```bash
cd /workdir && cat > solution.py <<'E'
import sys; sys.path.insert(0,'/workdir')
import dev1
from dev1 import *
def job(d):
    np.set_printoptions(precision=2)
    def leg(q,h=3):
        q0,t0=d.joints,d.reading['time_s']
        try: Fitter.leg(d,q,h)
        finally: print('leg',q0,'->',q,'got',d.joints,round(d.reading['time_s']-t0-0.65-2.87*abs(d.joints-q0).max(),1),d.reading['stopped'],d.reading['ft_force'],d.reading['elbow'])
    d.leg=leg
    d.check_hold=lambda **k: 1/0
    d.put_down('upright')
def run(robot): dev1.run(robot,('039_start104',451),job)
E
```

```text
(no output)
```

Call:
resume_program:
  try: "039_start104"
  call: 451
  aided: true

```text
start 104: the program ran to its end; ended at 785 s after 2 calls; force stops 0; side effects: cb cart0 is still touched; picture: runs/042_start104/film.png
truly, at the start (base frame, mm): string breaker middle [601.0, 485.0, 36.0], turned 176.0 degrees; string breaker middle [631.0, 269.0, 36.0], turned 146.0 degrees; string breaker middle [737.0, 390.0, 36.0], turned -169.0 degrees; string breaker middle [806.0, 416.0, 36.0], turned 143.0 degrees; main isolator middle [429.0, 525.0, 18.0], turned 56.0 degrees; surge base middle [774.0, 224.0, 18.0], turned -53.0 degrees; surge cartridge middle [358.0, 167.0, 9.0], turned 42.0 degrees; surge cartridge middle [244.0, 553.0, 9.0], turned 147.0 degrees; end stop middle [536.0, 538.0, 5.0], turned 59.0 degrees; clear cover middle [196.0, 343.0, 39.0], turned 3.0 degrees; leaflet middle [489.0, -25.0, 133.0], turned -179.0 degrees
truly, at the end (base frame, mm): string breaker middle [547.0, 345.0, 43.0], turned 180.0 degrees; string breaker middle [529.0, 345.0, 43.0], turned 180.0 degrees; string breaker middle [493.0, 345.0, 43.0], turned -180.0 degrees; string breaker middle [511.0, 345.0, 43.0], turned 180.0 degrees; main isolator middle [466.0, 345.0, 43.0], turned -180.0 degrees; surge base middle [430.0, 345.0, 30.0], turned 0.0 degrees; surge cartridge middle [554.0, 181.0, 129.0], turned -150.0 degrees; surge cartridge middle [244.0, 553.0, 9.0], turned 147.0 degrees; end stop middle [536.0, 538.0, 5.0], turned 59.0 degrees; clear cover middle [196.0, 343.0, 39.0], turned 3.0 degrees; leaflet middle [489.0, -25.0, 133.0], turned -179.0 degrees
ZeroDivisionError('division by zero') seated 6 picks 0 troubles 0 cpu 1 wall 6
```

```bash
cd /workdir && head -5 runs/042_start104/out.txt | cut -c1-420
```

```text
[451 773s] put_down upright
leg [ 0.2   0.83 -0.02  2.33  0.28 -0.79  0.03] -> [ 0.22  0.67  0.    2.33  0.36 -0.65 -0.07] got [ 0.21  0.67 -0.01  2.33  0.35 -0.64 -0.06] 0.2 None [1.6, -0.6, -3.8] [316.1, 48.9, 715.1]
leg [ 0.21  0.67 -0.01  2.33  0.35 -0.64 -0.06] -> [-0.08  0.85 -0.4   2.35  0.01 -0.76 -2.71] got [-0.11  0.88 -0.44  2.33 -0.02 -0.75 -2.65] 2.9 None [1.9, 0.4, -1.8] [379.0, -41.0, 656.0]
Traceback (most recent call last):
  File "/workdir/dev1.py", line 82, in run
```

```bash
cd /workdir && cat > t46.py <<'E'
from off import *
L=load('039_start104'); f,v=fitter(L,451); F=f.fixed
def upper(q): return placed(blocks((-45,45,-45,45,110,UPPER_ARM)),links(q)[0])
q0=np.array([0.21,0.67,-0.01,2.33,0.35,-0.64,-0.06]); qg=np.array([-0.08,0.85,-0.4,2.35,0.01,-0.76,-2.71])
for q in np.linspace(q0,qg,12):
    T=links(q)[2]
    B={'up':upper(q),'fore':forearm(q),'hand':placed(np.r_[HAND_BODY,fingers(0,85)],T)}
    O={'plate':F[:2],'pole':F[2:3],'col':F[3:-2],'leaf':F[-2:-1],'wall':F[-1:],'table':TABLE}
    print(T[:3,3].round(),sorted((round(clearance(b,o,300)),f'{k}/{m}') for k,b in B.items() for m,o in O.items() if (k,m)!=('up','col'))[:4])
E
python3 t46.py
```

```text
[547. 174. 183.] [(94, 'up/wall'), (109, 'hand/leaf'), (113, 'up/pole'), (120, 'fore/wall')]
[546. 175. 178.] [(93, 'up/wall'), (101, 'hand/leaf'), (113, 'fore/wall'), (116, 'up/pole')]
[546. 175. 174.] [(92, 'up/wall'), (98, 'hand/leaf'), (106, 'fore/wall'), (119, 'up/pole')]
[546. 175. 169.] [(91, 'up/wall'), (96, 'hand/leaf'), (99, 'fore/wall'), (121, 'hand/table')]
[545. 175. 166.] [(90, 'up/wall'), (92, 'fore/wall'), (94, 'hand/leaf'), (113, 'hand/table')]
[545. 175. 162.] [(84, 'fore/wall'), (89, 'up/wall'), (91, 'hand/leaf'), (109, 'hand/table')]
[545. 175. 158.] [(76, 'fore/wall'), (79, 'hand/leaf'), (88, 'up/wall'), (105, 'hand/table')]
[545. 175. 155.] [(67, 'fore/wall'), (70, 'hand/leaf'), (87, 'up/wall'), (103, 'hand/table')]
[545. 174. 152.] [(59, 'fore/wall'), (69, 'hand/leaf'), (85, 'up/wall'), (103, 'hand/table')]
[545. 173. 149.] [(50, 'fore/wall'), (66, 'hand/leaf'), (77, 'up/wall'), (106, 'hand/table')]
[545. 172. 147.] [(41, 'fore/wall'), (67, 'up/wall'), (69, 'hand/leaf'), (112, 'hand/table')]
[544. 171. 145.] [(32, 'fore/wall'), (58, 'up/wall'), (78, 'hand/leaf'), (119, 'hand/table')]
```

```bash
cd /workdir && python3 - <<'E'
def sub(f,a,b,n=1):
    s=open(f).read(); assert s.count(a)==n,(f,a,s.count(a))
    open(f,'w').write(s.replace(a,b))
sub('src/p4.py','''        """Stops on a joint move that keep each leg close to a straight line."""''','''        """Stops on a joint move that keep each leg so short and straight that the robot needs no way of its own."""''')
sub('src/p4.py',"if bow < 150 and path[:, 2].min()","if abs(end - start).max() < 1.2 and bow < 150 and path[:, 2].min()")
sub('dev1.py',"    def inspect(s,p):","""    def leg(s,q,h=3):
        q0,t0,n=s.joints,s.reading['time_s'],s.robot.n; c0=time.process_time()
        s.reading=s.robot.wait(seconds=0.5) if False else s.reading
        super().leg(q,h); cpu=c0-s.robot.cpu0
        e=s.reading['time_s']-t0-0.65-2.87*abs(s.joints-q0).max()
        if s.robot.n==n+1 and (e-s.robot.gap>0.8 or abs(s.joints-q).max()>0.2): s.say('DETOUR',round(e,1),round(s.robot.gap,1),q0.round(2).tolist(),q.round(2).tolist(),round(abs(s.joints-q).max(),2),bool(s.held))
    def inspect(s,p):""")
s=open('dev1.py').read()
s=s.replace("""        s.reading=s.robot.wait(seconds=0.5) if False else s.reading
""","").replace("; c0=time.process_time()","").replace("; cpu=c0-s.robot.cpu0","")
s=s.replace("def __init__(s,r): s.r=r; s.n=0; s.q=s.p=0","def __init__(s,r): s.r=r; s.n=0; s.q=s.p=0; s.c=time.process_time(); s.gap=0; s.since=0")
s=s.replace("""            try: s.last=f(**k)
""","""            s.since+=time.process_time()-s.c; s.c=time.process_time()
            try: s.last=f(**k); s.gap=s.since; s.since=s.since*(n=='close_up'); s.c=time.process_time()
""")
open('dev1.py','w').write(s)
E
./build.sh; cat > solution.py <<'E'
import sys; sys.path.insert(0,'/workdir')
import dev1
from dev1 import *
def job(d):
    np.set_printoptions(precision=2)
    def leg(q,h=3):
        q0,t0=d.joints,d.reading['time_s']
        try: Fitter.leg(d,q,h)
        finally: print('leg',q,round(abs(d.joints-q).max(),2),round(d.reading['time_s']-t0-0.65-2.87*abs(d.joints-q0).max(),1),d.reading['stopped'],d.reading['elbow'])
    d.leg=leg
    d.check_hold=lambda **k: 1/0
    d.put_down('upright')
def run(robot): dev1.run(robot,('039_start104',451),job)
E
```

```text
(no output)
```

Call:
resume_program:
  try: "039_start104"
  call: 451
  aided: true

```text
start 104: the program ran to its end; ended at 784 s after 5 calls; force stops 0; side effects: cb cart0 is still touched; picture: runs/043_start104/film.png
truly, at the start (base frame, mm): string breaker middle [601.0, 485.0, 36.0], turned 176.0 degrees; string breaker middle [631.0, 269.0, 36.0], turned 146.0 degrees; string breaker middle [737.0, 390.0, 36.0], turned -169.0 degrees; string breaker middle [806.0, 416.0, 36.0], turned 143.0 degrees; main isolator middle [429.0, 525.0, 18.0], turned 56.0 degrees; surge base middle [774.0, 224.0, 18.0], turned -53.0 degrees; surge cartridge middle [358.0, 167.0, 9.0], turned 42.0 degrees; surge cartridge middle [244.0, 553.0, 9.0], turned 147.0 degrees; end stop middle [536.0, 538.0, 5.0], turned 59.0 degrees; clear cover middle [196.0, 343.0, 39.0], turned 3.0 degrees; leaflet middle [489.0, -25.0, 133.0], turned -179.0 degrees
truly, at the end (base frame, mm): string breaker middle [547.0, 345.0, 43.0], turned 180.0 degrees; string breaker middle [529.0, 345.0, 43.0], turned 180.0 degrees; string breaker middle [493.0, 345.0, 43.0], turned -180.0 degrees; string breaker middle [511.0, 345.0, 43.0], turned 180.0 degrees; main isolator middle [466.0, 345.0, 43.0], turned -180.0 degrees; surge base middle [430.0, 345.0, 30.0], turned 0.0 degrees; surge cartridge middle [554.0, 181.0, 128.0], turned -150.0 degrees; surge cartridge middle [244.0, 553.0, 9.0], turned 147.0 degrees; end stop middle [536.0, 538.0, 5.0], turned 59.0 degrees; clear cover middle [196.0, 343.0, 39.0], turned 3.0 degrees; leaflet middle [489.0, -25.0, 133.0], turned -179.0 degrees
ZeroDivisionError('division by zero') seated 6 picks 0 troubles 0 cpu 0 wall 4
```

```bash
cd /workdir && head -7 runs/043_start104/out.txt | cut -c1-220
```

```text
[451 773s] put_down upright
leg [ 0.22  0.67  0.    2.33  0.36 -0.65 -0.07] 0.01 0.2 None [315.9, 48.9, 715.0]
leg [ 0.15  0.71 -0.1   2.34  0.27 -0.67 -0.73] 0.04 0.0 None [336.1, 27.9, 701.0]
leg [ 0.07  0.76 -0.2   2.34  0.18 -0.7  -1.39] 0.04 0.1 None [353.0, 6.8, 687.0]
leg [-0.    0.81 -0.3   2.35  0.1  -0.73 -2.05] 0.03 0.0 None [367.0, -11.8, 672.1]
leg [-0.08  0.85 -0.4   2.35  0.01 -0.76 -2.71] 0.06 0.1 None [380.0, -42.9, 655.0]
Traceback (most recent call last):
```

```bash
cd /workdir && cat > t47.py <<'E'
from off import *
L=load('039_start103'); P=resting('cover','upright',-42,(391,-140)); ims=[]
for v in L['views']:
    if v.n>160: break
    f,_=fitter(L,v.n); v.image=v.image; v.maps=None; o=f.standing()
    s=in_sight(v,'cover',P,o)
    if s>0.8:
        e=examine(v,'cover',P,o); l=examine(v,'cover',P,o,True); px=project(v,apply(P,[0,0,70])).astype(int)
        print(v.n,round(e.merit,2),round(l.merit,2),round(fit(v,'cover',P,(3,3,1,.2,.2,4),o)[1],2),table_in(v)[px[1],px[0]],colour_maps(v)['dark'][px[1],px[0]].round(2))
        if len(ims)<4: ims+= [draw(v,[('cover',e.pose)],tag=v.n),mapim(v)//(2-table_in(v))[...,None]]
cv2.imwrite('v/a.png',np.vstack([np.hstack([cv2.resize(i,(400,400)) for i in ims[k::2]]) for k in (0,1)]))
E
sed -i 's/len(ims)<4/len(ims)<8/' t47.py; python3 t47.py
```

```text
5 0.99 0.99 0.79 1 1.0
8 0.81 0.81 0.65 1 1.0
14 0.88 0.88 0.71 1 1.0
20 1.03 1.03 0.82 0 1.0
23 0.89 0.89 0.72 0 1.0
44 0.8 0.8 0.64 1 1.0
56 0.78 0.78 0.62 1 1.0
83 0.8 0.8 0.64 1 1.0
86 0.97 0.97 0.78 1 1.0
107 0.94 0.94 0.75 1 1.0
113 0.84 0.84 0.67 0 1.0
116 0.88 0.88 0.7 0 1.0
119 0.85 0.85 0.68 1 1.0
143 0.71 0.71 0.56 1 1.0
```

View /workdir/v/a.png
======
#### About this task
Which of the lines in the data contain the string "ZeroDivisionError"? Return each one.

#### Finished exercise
ZeroDivisionError('division by zero') seated 6 picks 0 troubles 0 cpu 1 wall 6
ZeroDivisionError('division by zero') seated 6 picks 0 troubles 0 cpu 0 wall 4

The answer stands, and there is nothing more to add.